Hearing this statistic, one might conclude that the same 15 percent of Americans remain stuck at the bottom, year in and year out, constituting the nation’s poor. But look beyond the point-in-time data, and you will find an important but rarely discussed fact: It is not the same 15 percent year after year.
Other Census data show nearly one in three Americans—31.6 percent of us—experienced a spell of poverty of at least two months between 2009 and 2011, but only 3.5 percent of the population was in poverty for all three of those years. To be sure, factors such as race, gender, disability, education level, family structure, or being born into a poor family can increase the odds that one will face such hardship. But the odds do not look too great for any of us: Research by Mark Rank and others has indicated that more than half of all Americans will experience at least one year of poverty or near poverty at some point during their working years.
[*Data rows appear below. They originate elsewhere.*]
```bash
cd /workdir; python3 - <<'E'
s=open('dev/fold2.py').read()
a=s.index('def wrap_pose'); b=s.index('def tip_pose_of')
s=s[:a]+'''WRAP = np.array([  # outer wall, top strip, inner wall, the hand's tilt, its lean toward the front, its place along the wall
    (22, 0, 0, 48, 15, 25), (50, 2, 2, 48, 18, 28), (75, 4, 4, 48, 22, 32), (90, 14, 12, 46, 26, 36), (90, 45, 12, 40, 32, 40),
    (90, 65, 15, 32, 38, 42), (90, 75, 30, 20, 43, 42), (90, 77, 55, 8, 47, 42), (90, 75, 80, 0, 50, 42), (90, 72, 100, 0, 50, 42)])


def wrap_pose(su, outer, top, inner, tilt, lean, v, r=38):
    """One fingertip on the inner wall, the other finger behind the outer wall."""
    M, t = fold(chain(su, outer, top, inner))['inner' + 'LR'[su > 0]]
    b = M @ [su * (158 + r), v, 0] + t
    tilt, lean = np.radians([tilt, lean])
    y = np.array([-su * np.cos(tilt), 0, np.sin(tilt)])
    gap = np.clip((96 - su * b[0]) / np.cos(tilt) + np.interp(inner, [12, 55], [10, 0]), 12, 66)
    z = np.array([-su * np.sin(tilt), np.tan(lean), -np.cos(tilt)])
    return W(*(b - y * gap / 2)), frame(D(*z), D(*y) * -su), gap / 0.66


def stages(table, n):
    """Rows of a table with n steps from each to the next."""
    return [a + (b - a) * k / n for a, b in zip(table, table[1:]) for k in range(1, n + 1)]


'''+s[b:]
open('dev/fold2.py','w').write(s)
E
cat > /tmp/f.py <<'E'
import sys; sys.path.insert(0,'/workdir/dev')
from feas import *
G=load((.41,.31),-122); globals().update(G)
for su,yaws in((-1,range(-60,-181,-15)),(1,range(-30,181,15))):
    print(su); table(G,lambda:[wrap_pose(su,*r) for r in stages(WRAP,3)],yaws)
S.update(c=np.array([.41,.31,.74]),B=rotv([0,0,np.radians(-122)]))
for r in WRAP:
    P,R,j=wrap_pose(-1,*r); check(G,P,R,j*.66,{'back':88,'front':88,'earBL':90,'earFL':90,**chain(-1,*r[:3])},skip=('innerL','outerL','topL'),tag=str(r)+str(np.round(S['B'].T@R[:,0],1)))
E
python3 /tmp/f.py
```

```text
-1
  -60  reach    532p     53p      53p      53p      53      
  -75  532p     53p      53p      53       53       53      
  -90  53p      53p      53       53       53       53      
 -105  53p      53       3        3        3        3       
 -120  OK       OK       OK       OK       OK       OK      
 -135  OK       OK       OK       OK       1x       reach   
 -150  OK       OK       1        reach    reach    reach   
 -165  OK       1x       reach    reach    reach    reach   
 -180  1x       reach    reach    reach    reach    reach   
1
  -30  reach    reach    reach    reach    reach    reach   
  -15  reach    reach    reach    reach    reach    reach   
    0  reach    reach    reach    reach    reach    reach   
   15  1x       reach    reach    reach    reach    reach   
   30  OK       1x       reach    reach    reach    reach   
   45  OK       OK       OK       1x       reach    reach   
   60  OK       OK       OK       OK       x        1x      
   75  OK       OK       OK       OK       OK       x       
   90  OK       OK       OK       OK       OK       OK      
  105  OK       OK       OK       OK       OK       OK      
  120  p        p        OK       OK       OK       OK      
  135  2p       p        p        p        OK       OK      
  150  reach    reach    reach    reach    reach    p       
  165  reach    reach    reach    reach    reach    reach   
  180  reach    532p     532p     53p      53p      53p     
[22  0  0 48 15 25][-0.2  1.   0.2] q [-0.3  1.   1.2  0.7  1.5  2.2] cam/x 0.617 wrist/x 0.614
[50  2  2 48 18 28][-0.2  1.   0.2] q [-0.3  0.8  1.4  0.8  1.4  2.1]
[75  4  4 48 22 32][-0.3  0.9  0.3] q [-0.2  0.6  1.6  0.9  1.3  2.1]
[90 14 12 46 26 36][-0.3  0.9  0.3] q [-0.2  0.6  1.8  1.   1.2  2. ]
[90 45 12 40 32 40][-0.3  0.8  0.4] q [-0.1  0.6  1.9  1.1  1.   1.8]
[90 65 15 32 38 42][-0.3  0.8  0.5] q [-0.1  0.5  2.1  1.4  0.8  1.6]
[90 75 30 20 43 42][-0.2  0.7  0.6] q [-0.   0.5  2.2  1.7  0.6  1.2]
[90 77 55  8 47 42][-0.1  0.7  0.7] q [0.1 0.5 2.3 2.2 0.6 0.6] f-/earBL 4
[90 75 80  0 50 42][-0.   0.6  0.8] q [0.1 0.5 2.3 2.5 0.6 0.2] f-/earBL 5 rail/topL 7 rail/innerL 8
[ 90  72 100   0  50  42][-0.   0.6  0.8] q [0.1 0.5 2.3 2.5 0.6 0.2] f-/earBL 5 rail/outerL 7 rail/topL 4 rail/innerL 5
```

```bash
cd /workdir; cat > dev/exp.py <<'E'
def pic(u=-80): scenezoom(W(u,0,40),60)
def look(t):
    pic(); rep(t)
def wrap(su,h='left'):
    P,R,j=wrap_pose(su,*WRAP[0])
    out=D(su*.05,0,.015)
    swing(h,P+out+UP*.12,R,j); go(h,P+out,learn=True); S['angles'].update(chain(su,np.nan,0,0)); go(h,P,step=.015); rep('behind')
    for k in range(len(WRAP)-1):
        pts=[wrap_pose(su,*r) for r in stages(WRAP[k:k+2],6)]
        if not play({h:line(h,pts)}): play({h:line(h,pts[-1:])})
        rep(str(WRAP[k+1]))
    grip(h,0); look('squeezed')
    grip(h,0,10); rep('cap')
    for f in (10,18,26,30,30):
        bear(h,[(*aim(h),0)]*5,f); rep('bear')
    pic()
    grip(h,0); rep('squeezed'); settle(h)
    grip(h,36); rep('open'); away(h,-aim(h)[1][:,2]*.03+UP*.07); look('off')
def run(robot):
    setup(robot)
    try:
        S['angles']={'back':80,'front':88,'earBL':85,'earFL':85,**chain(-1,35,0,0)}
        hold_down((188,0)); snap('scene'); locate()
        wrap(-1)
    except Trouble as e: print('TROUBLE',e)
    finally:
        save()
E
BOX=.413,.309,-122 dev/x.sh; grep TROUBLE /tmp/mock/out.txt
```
When including those who experience a year or more of unemployment or turn to the safety net, that figure rises to nearly four out of five Americans.
In other words, the poor are us. That’s a fact that should resonate loudly and clearly with both lawmakers and voters.
Poverty is not a character flaw, nor is it a fixed set of characteristics that describes some malady suffered by others. Just take a look at some of the leading causes of economic hardship and how our safety net provides insufficient insurance against these shocks:
- Losing a job. More than two-thirds of Americans—66.8 percent—will experience a year of unemployment at some point during their working years. Yet there is no state where more than half of unemployed workers have access to unemployment insurance when they need it. Since Congress failed to renew the Emergency Unemployment Compensation program, the share of unemployed workers receiving jobless benefits has now reached a near all-time low of 31.7 percent.
- Having a child. The birth of a child is one of the leading causes of poverty spells. Parents lose income to recover from childbirth and to care for a new baby just when expenses are mounting. Yet the United States is the only developed nation in the world with no federally mandated paid family leave.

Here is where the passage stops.